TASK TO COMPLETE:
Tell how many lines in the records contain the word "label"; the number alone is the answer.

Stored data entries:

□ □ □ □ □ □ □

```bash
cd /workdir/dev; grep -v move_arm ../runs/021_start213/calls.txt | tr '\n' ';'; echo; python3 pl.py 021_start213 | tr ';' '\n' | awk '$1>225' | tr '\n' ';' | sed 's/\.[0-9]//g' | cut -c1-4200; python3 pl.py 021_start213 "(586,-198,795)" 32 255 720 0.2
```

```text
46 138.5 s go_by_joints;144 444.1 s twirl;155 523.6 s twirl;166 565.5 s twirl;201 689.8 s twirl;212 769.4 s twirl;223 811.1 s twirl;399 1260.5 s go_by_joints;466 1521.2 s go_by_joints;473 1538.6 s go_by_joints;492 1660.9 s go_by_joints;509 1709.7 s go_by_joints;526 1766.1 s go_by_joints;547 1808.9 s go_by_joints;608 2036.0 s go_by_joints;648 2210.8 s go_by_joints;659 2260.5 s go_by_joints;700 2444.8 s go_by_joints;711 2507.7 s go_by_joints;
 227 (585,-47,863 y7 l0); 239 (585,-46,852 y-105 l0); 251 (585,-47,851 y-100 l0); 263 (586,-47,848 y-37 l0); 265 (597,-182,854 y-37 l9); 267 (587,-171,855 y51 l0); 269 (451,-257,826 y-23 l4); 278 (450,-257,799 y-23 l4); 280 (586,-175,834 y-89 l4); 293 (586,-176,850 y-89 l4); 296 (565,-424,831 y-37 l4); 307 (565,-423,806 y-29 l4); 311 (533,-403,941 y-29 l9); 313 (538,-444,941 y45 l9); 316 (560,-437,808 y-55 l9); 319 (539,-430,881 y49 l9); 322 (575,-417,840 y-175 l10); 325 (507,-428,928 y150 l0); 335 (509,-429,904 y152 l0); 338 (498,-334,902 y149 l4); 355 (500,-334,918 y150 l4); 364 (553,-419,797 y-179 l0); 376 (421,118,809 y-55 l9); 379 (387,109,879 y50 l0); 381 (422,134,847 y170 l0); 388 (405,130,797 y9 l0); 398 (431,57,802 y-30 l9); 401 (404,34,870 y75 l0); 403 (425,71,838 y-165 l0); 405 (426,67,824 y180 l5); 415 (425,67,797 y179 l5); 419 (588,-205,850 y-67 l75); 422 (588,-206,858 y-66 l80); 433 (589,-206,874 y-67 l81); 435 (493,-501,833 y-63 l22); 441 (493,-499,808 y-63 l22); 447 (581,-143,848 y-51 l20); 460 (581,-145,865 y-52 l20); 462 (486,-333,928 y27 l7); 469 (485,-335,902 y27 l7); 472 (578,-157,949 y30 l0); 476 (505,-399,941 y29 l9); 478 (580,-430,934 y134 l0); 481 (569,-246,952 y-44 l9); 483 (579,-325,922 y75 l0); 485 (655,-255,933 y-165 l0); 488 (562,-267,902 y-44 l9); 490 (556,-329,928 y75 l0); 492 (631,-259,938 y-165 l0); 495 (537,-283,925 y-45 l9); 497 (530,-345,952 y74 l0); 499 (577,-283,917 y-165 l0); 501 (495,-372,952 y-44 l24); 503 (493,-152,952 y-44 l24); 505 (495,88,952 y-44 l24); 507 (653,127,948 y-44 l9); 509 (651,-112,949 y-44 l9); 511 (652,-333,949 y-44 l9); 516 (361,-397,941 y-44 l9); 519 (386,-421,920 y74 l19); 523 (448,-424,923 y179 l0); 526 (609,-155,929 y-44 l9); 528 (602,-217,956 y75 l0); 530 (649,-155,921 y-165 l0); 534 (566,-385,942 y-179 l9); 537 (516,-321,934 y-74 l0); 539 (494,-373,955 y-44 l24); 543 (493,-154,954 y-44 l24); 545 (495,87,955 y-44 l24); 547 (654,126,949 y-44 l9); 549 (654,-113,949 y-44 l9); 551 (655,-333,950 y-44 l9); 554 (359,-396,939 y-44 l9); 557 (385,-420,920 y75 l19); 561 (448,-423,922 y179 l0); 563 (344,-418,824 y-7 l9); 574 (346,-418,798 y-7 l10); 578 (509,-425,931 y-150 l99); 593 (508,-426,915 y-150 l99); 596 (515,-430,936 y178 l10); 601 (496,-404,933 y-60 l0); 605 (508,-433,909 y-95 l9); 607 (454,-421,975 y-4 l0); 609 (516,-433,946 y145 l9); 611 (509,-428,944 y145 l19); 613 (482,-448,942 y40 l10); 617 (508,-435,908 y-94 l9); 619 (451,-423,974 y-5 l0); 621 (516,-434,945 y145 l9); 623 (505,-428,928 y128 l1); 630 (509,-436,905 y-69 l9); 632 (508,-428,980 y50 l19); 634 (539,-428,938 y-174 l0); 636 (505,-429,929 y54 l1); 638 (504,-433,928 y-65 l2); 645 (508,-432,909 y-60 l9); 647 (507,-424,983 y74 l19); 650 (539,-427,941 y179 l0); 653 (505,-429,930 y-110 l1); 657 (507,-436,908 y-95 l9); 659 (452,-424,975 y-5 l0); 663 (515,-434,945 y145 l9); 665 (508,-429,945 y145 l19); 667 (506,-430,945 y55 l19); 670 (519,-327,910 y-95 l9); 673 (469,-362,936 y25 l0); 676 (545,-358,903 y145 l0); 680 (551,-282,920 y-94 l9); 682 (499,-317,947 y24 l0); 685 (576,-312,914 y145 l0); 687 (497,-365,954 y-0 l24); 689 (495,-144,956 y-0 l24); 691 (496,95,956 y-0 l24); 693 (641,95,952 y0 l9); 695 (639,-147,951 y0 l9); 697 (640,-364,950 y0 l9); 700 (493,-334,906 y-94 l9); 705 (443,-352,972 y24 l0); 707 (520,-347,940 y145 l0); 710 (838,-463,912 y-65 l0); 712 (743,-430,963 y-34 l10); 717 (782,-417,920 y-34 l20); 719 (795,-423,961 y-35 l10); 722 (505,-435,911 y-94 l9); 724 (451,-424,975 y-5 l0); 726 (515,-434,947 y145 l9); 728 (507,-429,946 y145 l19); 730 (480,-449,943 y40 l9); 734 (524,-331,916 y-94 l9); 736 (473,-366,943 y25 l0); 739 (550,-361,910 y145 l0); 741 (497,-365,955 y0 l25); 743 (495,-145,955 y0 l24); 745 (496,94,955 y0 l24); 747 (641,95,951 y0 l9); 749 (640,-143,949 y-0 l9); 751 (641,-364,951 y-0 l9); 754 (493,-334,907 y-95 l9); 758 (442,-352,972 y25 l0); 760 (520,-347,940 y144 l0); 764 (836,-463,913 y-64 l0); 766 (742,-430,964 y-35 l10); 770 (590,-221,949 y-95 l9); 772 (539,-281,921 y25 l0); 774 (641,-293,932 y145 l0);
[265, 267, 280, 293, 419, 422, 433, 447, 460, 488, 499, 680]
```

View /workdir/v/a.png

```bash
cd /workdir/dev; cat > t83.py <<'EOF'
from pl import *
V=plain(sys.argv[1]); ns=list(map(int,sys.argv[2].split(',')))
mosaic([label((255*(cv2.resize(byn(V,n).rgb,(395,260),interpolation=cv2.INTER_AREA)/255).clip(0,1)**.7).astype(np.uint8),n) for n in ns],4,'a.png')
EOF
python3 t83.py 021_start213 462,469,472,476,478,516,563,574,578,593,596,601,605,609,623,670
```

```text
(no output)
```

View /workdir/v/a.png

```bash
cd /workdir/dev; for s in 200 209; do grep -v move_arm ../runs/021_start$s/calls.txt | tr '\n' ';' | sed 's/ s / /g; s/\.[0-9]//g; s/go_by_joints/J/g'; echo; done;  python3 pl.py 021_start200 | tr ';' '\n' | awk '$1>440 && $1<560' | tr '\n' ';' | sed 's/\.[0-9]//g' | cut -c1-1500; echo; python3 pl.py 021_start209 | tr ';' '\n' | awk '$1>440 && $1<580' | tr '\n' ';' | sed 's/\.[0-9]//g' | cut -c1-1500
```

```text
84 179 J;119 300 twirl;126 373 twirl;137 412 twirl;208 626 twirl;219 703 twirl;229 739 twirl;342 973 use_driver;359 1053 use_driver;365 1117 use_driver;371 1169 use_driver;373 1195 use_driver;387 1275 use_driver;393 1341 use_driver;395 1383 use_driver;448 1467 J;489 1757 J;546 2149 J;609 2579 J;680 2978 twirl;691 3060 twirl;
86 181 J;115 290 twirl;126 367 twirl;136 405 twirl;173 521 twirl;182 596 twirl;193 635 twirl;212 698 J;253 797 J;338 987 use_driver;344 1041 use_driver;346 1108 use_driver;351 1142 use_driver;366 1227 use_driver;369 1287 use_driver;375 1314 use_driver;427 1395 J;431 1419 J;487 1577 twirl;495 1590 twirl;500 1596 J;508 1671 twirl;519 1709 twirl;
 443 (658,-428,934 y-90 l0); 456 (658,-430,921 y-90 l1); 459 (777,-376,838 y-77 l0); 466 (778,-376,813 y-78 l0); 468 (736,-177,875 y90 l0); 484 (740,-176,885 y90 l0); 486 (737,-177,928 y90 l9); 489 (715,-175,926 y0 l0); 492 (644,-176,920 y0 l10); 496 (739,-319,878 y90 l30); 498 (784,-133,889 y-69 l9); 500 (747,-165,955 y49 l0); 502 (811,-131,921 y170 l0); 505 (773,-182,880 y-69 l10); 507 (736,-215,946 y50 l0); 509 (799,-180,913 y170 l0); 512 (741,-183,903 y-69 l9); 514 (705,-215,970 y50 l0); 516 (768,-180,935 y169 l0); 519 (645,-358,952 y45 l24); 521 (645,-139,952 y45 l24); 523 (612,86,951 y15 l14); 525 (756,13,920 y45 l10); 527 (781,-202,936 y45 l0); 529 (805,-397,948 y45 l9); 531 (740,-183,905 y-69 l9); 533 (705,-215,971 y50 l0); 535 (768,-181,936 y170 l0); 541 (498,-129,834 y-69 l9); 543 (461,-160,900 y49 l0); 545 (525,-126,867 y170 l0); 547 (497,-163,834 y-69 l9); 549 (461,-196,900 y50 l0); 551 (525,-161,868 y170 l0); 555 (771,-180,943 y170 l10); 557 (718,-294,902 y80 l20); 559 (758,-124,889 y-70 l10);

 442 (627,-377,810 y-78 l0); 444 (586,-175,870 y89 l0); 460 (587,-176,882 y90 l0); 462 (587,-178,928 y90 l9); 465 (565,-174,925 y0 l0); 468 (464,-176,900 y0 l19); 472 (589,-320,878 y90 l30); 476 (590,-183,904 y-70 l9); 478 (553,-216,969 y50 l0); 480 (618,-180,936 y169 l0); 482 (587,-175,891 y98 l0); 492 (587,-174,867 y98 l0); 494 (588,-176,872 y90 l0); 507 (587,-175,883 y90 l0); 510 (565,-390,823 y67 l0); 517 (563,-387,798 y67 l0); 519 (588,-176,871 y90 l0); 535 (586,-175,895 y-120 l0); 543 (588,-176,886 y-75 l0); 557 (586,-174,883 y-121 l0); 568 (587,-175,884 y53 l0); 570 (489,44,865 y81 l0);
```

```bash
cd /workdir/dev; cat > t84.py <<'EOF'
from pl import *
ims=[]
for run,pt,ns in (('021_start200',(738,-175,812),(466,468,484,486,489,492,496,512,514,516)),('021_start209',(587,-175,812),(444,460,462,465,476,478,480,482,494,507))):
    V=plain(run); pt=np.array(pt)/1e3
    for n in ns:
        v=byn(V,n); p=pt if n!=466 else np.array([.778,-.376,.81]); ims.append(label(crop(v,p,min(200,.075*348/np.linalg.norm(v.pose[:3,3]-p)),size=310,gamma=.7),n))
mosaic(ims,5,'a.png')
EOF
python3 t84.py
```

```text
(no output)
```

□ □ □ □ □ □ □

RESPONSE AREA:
2